In April 2026, agricultural organizations including Kilusang Magbubukid ng Pilipinas (KMP), Pambansang Kilusan ng mga Samahang Magsasaka (PKSM), and Pambansang Lakas ng Kilusang Mamamalakaya ng Pilipinas (Pamalakaya) opposed the proposed conversion of agricultural and coastal land for industrial development. KMP described the proposed economic security zone within the Luzon Economic Corridor as a "massive sellout", stating that it could accelerate land conversion, resource extraction, environmental degradation, and the displacement of farming and fishing communities. The groups also expressed concern that the planned 4,000-acre (approximately 1,618-hectare) artificial intelligence and advanced manufacturing hub in New Clark City, Tarlac, could affect surrounding communities, food security, and existing land-use patterns.

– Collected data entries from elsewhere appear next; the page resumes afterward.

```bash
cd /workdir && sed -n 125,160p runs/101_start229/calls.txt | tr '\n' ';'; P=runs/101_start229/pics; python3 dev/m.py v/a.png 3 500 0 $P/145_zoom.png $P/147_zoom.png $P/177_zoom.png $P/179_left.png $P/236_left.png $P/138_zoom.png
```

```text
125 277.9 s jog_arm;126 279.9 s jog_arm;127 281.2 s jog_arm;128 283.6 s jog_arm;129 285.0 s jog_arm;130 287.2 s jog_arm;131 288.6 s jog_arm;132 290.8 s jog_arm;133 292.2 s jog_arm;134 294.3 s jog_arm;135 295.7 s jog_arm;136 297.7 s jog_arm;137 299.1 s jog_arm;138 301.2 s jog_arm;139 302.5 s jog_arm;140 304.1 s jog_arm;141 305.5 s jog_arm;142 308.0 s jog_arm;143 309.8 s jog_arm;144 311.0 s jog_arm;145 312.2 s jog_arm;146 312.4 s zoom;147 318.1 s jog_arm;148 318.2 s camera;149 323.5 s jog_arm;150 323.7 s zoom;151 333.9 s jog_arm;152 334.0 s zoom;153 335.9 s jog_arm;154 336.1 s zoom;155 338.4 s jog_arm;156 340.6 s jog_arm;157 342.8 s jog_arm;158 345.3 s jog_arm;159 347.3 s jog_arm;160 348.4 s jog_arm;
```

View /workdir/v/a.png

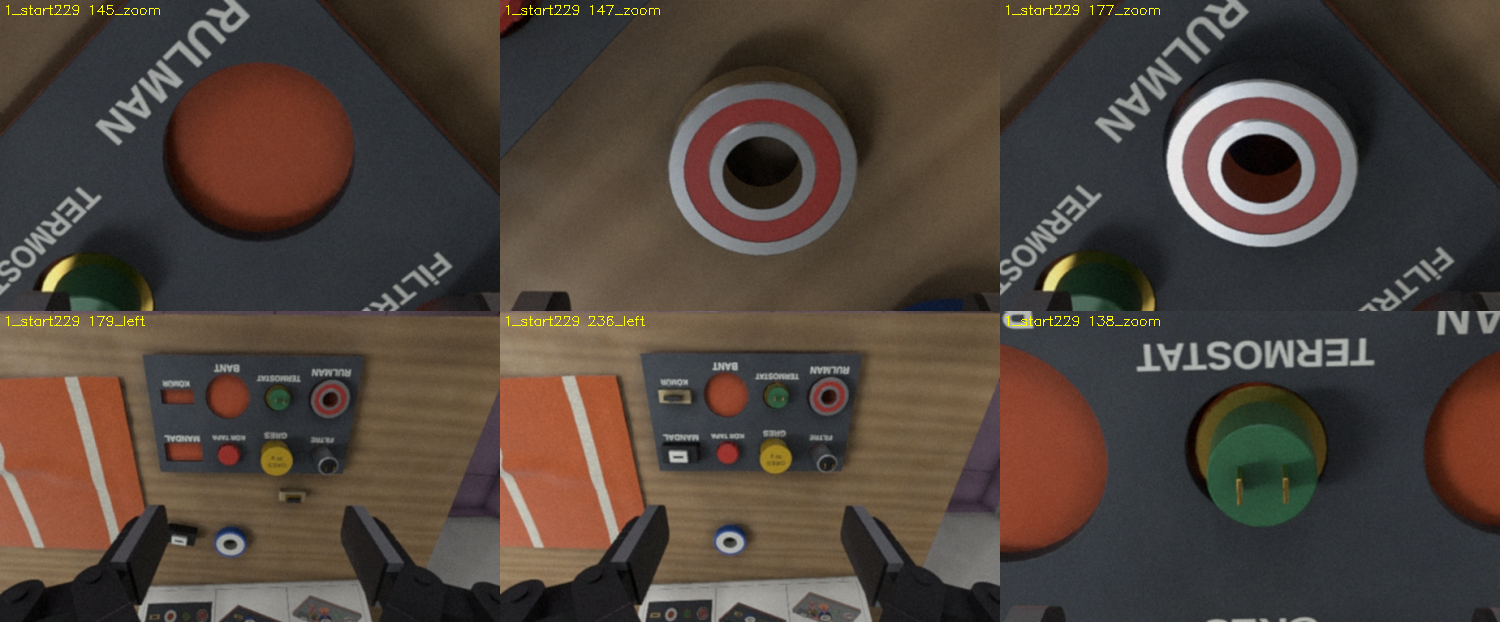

In April 2026, the Scientists and Technologists Oppose the US War (STOP US War) coalition, a network of scientists, technologists, environmental advocates, and civil society organizations that includes AGHAM, the Computer Professionals' Union, and the Kalikasan People's Network for the Environment, opposed the initiative, stating that it could facilitate what the coalition described as "resource plunder" and environmentally harmful extractive activities. The coalition also expressed concern that the Philippines' deposits of nickel, copper, cobalt, chromite, and rare earth elements could become increasingly integrated into foreign-led supply chains supporting artificial intelligence, semiconductor manufacturing, and other advanced technologies. It further argued that the initiative could reinforce the country's role as a supplier of raw materials while higher-value manufacturing and technological development remained concentrated abroad.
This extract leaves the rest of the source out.